Dans cette rue, on trouve par exemple les dernières traces de la clinique ophtalmologique du docteur Guenod. On trouve aussi le tout premier local de la Dante Alighieri, la société culturelle italienne.
Les gourmets se souviennent certainement de la gargotte de Mimi et Jeannot dont les casse-croûte avaient une saveur incomparable. Les bibliophiles se souviennent eux des dizaines de bouquinistes qui avaient leurs échoppes rue Zarkoun mais qui ont fermé les uns après les autres. A la fin des années soixante, la rue Zarkoun était aussi le lieu de prédilection de marchands de disques d’occasion.
Dans cette même rue se trouvait au numéro 12, le consulat d’Allemagne et juste en face celui des Pays-Bas, le second en date, celui où ont longtemps résidé les Njissen. Un peu plus haut, on pouvait trouver le Théâtre Tapia qu’on nommait aussi le Théâtre Carthaginois.
Fondé en 1842, ce théâtre a connu de riches heures et constitué l’attraction du milieu du dix-neuvième siècle. Longtemps, la rue Zarkoun était aussi réputée pour ses maisons closes. Le Sphinx était le plus connu de ces boxons et se trouve désormais à l’état de ruine.
Plus loin dans cette rue, on entrait dans l’ancien quartier livournais. La dernière des synagogues livournaises n’a fermé qu’il y a quelques décennies. C’était celle de l’impasse du Masseur et il n’en subsiste plus qu’un terrain vague envahi par la végétation. De mène, la synagogue de l’impasse Hanachi a totalement disparu ainsi que les dernières traces des juifs Livournais.
Il reste bien sûr le nom de souk el Grana même si les Livournais ne sont plus là depuis longtemps. Le terme « Grana » est le pluriel de « Gorni », habitant de Livourne. Selon les versions, le mot « Grana » renvoie à la couleur grenat, celle du pavillon livournais de l’époque ou encore au toponyme « Leghorn » qui, en anglais, désigne Livourne.

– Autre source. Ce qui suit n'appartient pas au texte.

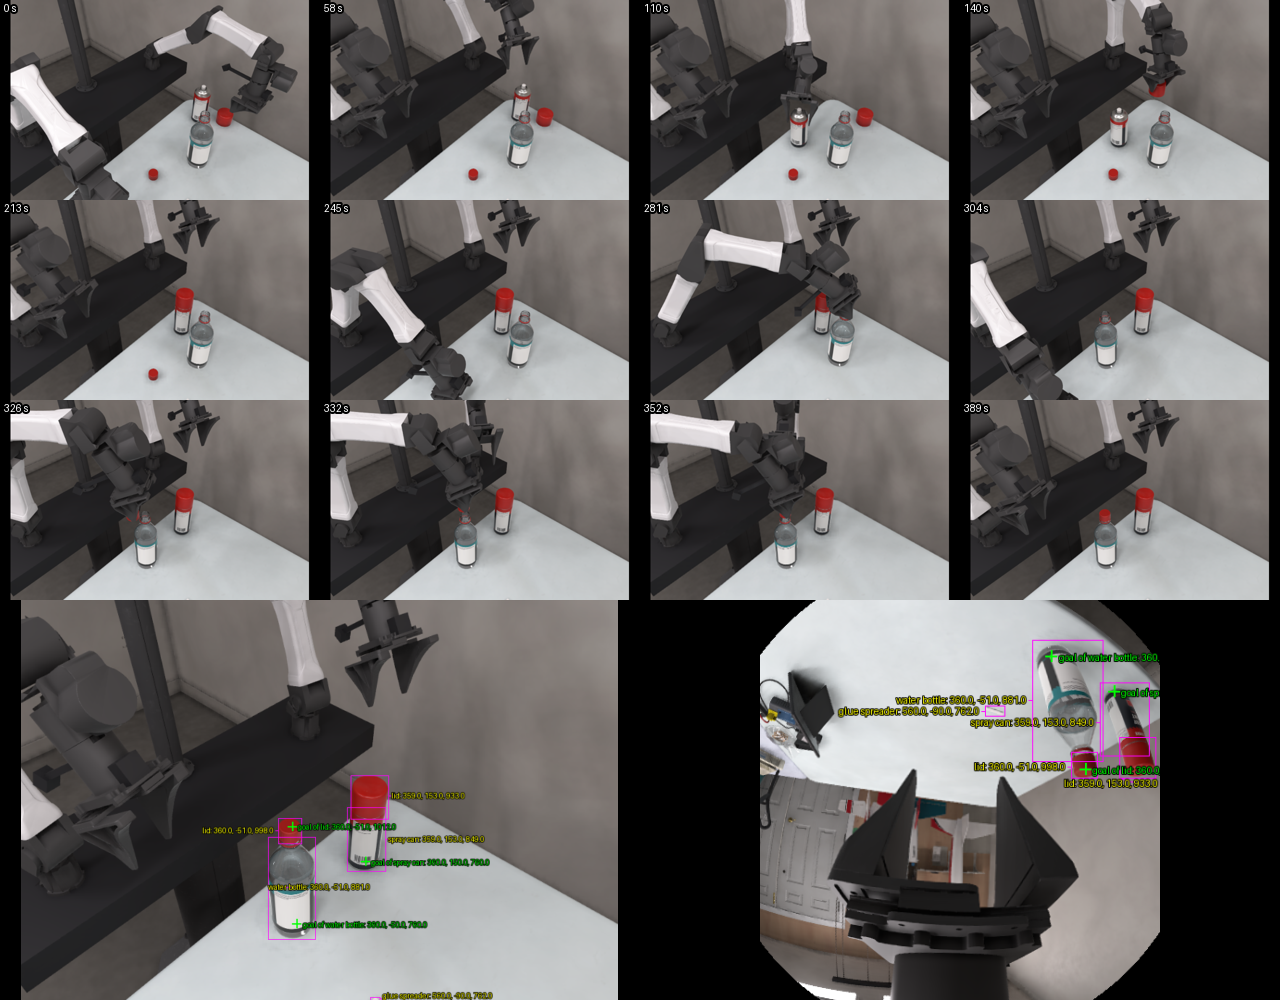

De nos jours, ce souk accueille surtout des marchands de tissu et mène tout droit au souk Sidi Mahrez et à la zaouia du saint patron de Tunis. Comme quoi la rue Zarkoun mène à tout ! Il est vrai que depuis le dix-septième siècle, cette longue ruelle structure tout un quartier riche en histoire et dont les monuments restent peu connus voire oubliés.
Reste à savoir le sens précis du terme « Zarkoun ». Est-ce un nom de personne, un diminutif, un nom de lieu ? La question reste ouverte…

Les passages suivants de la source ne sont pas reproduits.